El octavo, confianza en Dios, muestra que la lista entera es espiritual antes de ser física. No nació de una investigación de laboratorio. Nació de la misma convicción de Pablo y de Daniel: el cuerpo pertenece a Dios y merece cuidado. La ciencia vino después confirmando muchas cosas, pero el motivo ya estaba allí.

La temperancia suele ser la más mal comprendida. Significa dos actitudes al mismo tiempo: usar con moderación aquello que hace bien y abandonar por completo aquello que hace mal. No practicas media deportividad ni fumas "solo un poco". El agua la bebes a voluntad; el cigarrillo no lo pruebas.
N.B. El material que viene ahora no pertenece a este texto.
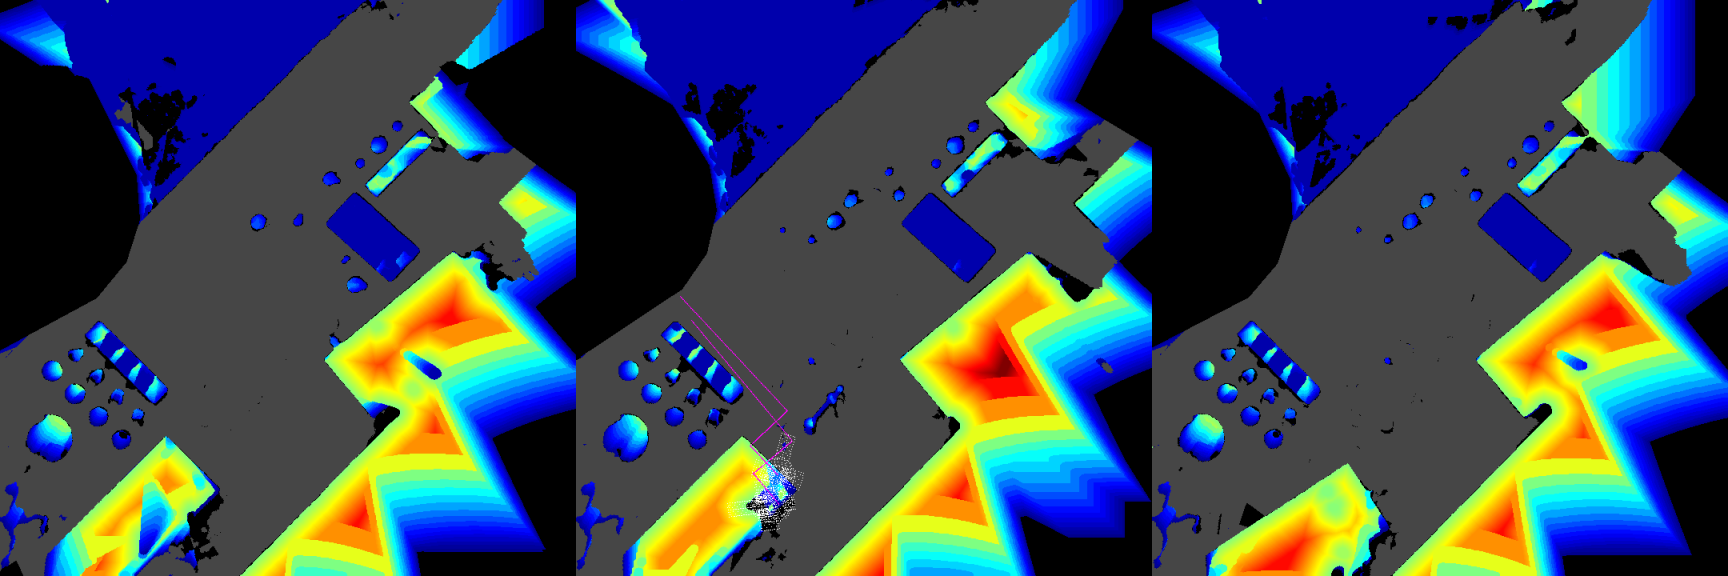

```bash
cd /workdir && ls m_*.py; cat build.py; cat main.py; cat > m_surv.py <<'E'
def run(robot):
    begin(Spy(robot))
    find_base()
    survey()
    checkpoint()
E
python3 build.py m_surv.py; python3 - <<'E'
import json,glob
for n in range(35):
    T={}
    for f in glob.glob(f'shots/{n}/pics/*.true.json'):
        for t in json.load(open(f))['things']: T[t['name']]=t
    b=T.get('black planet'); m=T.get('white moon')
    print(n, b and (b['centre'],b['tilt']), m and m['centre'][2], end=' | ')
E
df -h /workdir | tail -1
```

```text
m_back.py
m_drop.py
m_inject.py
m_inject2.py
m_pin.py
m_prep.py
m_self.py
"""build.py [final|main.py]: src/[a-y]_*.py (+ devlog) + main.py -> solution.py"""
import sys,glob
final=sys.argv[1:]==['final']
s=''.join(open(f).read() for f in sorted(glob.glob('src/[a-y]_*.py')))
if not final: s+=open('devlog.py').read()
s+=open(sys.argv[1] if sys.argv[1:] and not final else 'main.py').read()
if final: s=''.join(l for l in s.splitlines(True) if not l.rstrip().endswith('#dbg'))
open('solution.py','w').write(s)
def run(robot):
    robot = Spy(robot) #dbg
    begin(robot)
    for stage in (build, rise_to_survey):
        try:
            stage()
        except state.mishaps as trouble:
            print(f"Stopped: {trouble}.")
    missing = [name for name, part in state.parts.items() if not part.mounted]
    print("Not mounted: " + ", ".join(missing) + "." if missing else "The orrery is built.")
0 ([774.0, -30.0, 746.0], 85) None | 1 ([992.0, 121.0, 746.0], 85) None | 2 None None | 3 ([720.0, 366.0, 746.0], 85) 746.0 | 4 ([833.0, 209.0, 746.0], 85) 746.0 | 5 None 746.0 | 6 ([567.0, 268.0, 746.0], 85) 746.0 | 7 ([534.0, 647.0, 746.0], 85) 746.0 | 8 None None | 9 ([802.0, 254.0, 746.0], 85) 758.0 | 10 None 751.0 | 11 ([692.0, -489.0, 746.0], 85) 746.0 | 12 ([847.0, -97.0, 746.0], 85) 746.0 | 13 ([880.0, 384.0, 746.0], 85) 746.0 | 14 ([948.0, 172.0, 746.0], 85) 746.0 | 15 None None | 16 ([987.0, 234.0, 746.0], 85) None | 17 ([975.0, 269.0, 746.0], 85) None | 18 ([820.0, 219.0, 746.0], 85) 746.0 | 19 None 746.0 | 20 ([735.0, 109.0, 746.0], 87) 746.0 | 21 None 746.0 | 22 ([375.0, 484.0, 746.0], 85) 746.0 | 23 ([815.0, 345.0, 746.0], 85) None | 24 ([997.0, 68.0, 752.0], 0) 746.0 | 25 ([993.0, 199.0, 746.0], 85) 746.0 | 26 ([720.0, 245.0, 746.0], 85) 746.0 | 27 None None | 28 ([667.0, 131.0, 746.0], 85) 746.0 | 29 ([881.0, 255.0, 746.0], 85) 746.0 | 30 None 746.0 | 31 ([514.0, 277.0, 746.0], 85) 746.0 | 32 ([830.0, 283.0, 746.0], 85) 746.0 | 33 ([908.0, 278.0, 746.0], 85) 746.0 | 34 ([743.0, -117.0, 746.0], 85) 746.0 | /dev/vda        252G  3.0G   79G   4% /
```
El club tiene incluso una Especialidad dedicada a este tema, que vale la pena explorar en Temperancia.

Si quieres entender de dónde viene todo esto en la historia adventista, el texto sobre el origen del mensaje de salud cuenta cómo esos principios llegaron hasta el club de hoy.

Sueño, comida y movimiento como actos de fe

Llega el momento de sacar todo esto del papel y colocarlo en el campamento, en la escuela, en el cuarto de dormir. Tres hábitos concentran casi todo, y cada uno de ellos puede vivirse como un pequeño acto de fe en vez de una regla impuesta.

El sueño es el primero. Un adolescente entre 10 y 15 años necesita cerca de 9 a 11 horas de sueño por noche para crecer, aprender y regular el humor, según orientaciones de salud ampliamente aceptadas. Dormir temprano la víspera de un evento del club no es una tontería, es preparar el santuario para el día siguiente. La comida viene después: comida de verdad, más cercana a como Dios la creó, menos ultraprocesada. El plato de Daniel todavía funciona.

El movimiento cierra el trío. El cuerpo fue hecho para andar, correr, cargar mochila, armar carpa, nadar con seguridad. El club ya entrega eso gratis en cada actividad al aire libre. Y, del otro lado, existe lo que destruye: la pantalla sin límite que roba el sueño, la bebida, el cigarrillo, el vape que fingen ser inofensivos. Evitar eso es cuidar el lugar donde el Espíritu mora.

Vuelve al Voto del Conquistador. La primera promesa es "seré puro", y esa pureza vale para pensamientos, palabras y acciones. Cuidar el cuerpo entra exactamente ahí, en la parte de las acciones. Cuando duermes, comes y te mueves como quien sabe que el cuerpo es santuario, estás cumpliendo el Voto de una manera bien concreta, todos los días, sin necesidad de público.